Do the right thing in Nigeria and Indonesia
By Gwynne Dyer
LONDON (JP): On Feb. 29, in the Nigerian capital of Abuja, 18 men did a brave thing. At an emergency meeting between President Olusegun Obasanjo and the governors of the country's 36 states, the leaders of the Muslim-majority northern states promised to put all efforts to introduce Syariah (Islamic) law in their states on hold indefinitely.
"To restore normalcy and create confidence in the troubled polity," reported Vice-President Atiku Abubakar, "it was agreed that, as far as the Syariah issue is concerned, everyone will revert to the status quo ante."
The meeting came at the end of a week that saw hundreds of Nigerians killed in Muslim-Christian clashes over the issue, and raised the threat of a cataclysmic civil war in Africa's most populous country.
The clashes were not spontaneous. The Syariah agitation was sponsored by cynical men whose wealth and power are threatened by the country's new democracy, and who are therefore deliberately pushing the Syariah issue to destabilize Nigeria.
These ruthless men include many of the generals who have misruled and looted Nigeria for the past generation. They are almost all northern Muslims themselves, and in combination with their powerful civilian allies they can make things very hard for any politician who defies them.
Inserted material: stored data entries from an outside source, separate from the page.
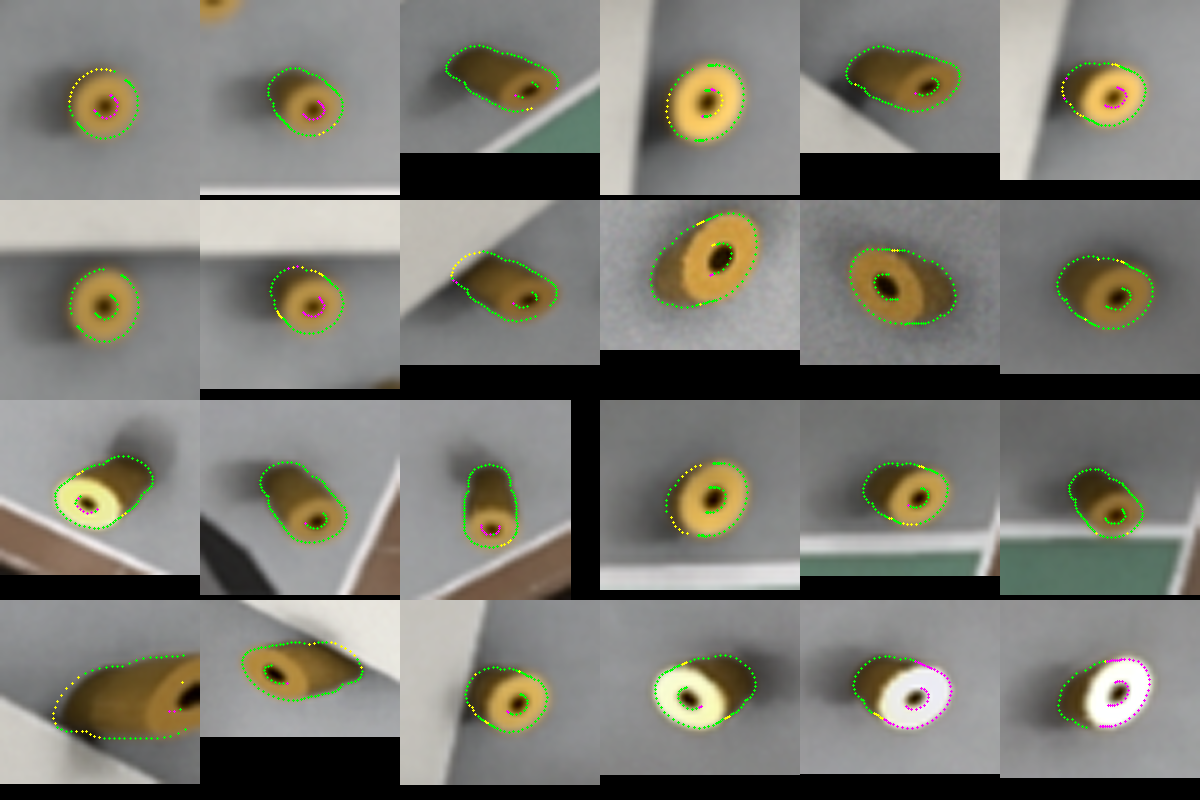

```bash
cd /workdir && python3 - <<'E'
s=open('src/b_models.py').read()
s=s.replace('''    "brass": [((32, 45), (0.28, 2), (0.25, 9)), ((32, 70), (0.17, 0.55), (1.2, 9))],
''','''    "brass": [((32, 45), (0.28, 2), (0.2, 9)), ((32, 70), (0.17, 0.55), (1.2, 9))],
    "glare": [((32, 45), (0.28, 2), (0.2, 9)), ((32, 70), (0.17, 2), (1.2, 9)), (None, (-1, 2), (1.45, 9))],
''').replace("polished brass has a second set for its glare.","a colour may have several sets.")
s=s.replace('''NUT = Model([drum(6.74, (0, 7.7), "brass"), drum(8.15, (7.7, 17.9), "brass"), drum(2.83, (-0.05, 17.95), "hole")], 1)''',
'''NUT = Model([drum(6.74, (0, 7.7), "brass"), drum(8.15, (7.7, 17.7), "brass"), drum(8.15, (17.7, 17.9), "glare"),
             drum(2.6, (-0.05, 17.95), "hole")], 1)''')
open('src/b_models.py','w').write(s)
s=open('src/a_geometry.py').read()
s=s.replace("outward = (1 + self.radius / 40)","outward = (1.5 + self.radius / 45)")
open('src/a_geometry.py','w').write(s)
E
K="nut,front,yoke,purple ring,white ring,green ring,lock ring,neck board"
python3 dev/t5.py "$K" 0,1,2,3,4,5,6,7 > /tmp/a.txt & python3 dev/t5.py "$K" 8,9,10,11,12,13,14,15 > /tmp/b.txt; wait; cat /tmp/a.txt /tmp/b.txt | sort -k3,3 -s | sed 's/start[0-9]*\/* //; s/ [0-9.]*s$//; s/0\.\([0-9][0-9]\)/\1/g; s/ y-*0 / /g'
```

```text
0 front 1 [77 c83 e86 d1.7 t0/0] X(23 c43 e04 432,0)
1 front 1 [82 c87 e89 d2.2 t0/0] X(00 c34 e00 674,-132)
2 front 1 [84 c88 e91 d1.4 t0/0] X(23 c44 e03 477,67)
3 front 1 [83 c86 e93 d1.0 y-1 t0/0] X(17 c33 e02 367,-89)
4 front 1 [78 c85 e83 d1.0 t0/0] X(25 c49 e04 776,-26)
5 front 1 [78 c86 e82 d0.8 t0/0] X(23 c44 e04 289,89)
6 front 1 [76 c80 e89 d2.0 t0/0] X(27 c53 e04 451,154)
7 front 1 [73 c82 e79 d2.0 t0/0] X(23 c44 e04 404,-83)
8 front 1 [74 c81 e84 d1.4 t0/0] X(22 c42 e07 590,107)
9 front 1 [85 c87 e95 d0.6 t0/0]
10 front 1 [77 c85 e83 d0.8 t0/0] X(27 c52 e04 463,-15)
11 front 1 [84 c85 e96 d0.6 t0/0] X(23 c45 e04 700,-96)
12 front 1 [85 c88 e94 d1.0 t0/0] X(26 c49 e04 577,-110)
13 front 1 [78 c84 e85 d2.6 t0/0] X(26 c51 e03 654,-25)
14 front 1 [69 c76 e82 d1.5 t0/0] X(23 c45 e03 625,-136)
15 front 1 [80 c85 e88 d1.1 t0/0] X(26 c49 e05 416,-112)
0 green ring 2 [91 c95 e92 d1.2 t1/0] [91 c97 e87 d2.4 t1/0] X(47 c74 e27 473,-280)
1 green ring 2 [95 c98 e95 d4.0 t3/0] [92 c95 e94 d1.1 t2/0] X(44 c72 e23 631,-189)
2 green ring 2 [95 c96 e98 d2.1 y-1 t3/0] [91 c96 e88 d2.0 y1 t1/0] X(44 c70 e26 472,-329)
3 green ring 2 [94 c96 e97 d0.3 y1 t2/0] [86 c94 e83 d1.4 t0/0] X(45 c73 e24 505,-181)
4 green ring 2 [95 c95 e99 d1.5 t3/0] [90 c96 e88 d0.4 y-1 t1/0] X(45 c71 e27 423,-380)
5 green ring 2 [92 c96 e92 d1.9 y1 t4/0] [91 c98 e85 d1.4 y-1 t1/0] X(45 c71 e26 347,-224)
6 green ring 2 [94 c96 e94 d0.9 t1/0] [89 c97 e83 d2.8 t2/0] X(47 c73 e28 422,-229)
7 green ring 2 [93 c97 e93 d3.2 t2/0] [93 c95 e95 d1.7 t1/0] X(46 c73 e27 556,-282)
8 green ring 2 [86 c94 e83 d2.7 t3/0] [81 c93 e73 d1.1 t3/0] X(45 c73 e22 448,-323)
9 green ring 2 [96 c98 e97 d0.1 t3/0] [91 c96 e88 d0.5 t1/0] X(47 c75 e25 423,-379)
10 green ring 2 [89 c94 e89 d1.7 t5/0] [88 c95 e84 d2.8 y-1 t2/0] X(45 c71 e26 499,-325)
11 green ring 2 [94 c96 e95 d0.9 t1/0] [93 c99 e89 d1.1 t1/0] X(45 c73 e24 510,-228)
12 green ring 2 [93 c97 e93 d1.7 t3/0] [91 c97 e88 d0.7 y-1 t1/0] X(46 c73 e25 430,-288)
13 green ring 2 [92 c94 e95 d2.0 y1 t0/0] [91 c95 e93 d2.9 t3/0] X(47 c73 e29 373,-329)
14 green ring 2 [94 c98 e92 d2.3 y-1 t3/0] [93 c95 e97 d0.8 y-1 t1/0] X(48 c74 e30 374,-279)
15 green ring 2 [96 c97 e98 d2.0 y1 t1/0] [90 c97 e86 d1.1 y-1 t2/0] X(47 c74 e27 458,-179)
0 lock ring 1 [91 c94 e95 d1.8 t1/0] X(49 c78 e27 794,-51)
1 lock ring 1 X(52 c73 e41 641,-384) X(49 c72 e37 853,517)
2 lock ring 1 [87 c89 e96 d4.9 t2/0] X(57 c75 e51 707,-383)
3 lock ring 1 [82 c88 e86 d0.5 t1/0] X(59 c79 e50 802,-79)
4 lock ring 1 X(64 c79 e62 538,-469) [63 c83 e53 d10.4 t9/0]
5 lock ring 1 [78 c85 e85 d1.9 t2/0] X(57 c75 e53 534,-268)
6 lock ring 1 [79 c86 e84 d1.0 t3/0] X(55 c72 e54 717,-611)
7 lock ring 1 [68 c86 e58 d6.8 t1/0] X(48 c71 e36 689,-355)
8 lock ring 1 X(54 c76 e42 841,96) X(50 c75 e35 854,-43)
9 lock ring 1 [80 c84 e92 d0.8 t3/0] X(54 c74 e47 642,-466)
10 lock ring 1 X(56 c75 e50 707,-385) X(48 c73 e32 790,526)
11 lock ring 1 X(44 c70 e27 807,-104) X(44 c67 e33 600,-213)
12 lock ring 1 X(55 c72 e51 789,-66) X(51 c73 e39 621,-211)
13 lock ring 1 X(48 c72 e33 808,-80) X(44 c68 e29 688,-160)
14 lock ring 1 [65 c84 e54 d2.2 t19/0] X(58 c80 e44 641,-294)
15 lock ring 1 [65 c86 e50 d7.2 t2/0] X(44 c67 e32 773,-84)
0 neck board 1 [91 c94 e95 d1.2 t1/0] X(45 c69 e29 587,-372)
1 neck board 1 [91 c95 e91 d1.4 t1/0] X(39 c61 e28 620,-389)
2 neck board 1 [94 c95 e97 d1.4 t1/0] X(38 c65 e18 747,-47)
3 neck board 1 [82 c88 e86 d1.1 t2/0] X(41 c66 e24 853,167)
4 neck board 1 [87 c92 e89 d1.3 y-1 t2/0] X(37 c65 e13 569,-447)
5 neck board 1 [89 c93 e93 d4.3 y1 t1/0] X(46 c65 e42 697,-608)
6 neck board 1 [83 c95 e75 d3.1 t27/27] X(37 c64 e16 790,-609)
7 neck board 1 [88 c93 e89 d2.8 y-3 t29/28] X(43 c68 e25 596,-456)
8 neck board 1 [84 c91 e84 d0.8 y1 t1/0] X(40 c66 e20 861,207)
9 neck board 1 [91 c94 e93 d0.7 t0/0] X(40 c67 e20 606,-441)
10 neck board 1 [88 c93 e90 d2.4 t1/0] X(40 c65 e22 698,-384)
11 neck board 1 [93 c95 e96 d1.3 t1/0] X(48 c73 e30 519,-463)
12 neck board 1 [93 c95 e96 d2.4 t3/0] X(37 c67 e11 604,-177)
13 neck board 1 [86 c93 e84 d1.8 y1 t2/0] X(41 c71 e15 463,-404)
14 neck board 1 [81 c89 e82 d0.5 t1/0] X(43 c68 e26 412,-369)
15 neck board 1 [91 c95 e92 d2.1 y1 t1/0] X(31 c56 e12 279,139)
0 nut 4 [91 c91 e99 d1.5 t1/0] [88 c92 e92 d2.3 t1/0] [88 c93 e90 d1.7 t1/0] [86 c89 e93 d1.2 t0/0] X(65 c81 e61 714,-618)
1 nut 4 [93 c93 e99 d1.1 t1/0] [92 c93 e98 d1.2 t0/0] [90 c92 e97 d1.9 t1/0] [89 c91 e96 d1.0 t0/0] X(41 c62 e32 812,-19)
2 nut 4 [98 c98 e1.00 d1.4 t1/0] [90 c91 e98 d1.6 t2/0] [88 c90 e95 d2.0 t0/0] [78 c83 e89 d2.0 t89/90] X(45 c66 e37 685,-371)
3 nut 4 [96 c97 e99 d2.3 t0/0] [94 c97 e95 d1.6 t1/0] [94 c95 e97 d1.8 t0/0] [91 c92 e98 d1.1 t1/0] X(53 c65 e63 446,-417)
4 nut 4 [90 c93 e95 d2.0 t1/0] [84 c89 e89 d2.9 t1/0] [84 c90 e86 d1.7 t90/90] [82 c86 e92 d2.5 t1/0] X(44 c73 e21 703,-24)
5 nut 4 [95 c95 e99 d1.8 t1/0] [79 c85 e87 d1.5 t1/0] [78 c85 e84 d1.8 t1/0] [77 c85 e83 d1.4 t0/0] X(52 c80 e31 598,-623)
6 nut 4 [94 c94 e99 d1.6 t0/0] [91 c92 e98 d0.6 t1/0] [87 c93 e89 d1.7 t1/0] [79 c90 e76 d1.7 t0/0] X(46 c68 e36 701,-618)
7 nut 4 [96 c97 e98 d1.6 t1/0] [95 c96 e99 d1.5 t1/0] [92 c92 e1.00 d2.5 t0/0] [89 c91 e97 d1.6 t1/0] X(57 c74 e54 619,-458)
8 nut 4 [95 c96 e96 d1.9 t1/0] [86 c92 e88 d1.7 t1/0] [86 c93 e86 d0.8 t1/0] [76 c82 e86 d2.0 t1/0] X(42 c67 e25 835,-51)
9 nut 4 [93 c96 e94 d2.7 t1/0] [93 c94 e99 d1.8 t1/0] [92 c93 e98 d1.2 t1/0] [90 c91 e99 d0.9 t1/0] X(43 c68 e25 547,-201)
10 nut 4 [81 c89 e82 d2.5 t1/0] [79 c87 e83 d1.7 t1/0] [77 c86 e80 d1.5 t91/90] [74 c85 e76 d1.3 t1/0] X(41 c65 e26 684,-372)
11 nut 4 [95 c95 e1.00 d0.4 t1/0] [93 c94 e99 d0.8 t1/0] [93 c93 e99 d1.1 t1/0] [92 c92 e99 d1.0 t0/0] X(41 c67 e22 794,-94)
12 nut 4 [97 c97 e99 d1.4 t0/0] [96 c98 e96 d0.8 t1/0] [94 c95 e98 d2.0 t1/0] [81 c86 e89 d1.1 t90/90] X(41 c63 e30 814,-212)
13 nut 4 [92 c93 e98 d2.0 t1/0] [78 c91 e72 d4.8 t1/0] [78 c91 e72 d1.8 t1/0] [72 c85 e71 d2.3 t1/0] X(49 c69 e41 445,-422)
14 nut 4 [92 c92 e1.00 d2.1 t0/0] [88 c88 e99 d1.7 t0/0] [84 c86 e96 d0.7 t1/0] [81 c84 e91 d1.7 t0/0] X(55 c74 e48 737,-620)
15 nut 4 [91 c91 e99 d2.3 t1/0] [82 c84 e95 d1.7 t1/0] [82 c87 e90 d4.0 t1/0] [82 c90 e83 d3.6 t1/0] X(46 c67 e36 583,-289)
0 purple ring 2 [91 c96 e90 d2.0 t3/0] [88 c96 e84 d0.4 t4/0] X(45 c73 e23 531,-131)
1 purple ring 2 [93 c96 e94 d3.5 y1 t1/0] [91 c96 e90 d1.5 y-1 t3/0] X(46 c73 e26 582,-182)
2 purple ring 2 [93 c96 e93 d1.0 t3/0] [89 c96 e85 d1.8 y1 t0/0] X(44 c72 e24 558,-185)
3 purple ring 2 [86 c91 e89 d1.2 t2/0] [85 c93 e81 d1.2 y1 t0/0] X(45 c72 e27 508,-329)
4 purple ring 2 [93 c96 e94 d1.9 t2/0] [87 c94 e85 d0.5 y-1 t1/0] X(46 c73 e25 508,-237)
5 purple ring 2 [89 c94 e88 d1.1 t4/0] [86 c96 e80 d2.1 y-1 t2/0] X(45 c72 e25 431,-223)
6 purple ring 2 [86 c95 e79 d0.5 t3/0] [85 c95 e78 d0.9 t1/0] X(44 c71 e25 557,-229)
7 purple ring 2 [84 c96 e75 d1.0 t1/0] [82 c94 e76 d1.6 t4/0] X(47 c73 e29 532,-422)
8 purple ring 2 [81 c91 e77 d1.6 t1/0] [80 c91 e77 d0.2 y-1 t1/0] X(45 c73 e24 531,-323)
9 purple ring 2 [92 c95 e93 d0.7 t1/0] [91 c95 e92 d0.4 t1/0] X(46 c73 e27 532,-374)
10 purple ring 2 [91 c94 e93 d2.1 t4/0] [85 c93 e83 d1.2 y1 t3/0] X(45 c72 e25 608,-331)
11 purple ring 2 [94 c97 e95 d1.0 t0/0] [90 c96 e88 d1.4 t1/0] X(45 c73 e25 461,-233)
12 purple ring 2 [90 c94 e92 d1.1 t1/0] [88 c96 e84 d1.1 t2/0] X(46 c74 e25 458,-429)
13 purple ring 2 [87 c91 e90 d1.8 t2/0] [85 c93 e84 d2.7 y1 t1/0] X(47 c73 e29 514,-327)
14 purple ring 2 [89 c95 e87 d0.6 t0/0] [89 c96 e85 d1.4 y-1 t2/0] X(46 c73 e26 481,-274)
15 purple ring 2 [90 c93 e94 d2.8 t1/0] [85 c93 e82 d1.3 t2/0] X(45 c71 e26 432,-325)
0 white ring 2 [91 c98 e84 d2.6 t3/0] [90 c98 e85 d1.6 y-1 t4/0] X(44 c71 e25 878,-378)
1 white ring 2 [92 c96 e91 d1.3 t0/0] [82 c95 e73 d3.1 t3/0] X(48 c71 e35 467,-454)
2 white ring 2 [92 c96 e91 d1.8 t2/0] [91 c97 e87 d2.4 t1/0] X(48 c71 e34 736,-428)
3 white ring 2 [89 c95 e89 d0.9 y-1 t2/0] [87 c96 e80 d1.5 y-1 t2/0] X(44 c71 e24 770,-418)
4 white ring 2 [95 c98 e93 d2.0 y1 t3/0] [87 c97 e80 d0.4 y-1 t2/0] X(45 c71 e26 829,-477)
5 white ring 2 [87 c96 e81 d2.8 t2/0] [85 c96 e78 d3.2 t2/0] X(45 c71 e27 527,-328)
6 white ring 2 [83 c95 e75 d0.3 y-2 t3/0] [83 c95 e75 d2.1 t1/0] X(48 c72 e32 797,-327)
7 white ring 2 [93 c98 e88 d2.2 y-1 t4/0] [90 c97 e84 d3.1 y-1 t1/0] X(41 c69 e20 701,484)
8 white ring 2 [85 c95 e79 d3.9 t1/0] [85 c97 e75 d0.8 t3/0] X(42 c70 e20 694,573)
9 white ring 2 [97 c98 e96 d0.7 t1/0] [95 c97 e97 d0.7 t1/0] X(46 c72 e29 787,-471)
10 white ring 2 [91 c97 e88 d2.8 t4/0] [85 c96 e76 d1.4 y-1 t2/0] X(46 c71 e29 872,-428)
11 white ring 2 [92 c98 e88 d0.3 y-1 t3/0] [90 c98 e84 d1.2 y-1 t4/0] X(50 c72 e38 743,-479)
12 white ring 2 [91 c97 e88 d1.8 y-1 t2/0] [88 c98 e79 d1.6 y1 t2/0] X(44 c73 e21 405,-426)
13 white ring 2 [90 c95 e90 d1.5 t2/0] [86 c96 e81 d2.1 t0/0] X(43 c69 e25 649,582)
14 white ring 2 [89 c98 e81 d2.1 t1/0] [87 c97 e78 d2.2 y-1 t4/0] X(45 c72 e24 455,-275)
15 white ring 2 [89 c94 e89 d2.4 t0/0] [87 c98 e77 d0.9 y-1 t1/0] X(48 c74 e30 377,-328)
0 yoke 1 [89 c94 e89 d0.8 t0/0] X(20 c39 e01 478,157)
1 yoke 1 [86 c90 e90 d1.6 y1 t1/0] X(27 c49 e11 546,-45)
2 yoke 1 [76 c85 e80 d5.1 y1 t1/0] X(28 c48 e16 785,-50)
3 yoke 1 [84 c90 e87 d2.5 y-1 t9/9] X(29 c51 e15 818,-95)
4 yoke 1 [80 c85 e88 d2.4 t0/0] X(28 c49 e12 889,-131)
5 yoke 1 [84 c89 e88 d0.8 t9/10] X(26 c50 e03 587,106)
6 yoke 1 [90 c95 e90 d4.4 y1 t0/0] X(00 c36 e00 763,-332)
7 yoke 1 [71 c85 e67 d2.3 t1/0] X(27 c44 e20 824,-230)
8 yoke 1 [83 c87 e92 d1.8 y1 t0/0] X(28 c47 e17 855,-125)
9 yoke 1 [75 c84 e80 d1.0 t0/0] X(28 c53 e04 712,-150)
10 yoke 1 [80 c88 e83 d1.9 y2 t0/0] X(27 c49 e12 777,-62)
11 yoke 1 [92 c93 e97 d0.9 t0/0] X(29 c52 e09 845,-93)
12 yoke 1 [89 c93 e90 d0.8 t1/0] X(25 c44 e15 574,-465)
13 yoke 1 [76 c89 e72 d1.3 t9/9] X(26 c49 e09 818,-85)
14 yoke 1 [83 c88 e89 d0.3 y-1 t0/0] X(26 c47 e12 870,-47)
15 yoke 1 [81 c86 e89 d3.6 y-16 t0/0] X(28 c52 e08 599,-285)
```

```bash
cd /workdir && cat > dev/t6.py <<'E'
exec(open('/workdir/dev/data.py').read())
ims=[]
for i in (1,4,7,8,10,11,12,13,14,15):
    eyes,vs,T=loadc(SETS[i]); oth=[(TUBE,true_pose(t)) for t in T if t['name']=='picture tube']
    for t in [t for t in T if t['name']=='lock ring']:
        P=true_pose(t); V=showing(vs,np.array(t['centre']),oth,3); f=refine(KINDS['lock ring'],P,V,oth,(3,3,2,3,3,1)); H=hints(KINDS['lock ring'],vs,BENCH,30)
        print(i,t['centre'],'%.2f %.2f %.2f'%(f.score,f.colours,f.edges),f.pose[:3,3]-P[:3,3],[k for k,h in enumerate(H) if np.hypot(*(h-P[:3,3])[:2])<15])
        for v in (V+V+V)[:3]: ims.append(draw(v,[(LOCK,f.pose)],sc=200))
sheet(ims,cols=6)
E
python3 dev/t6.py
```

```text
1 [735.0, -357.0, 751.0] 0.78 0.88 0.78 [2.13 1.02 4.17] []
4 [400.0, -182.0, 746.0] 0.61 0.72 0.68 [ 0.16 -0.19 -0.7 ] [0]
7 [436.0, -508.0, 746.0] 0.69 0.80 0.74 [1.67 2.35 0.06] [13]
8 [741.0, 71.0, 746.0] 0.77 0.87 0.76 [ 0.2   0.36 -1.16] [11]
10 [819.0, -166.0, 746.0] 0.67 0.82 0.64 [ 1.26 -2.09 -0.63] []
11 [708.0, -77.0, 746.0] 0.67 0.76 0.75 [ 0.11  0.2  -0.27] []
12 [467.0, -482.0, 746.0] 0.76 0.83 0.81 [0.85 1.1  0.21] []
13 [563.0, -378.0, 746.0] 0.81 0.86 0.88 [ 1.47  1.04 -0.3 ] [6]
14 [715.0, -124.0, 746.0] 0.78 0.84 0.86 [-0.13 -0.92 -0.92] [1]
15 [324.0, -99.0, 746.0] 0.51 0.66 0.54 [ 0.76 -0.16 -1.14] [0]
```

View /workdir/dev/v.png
It took much courage for the northern state governors to put the whole Syariah question on ice, knowing that they would feel the wrath of these men, and that extremists would accuse them of betraying Islam -- but they did it anyway.
On the same day, half a world away in East Timor, the leader of another giant but shaky new democracy was doing something equally brave. Abdurrahman Wahid, only four months in office as president of Indonesia's new democracy, ignored army displeasure and his own ill health to pay a visit to the island where the Indonesian army and its militia henchmen carried out appalling massacres only six months ago.
President Abdurrahman went to apologize to the East Timorese for the horrors that were inflicted on them after they voted four-to-one for independence in a United Nations-supervised referendum last August. It was the right thing to do -- but Abdurrahman would not have been able to go at all if he had not already faced down Gen. Wiranto.
Wiranto took over as commander of the Indonesian armed forces when the long-ruling dictator Soeharto was overthrown in 1998, and was widely seen to have the task of protecting the military's huge political clout and wide-ranging economic interests during the delicate transition to democracy. He was also widely seen to be the man ultimately responsible for organizing the abortive genocide (aborted only by international intervention) in East Timor last September.
When Abdurrahman took over soon afterwards as the first legitimately elected president, Gen. Wiranto demanded and got a key job in his cabinet as "coordinating minister for political and security affairs".
After a struggle, Abdurrahman managed to convince him that he must formally hand over his job as armed forces chief to someone else, but he remained a baleful presence in the government, a constant reminder that the generals who had prospered so mightily under Soeharto were determined to defend their interests.
Meanwhile, violent upheavals kept breaking out in various outlying parts of Indonesia. Needlessly aggressive army tactics re-ignited the war with fundamentalist Muslims seeking independence in Aceh. There were murderous Muslim-Christian clashes in South Maluku, and the army was strangely slow to intervene. Then came a reportedly anti-Christian pogrom in January in the tourist island of Lombok.
President Abdurrahman blamed most of it on a conspiracy to stop his government from implementing economic reforms that would hurt the vested interests he labeled "dark forces", but he didn't actually name the military. United States Ambassador to the UN Richard Holbrooke was blunter, saying that "a huge struggle is continuing on all fronts between the forces of progress, the future-oriented democratic forces of President Wahid, and the Indonesian military."
Then in January came the 2,000-page report of the new government's Commission to Investigate Human Rights Violations in East Timor, which flatly accused Gen. Wiranto and some two hundred other generals, officials and militia leaders of responsibility for the slaughter in East Timor.
Abdurrahman demanded that Wiranto step down to face the charges, Wiranto refused, and there was a tense two-week stand- off while rumors flew of a coup.
But on Feb. 15, the leaders of the Indonesian armed forces rose above their sectional interests and put peace and democracy first. Armed forces commander Adm. Widodo A.S. announced that "I, together with the navy, army and air force chiefs of staff, believe that ... the President's decision is intended for the nation's interest .... We are all convinced that Wiranto with all his sincerity and big heart will accept the decision." So Wiranto quit, and Abdurrahman was free to go to East Timor.
Neither the Indonesian generals nor the Nigerian governors are blameless men: in both cases, some among them were heavily implicated in the corruption of the old regime. But faced with similar situations, in which the prime beneficiaries of the old regime were deliberately stirring up religious strife in vulnerable countries (Nigeria is 50-50 Muslim-Christian, Indonesia is 90-10) in order to destroy democracy, both groups made the right choice. All praise to (somewhat) honorable men.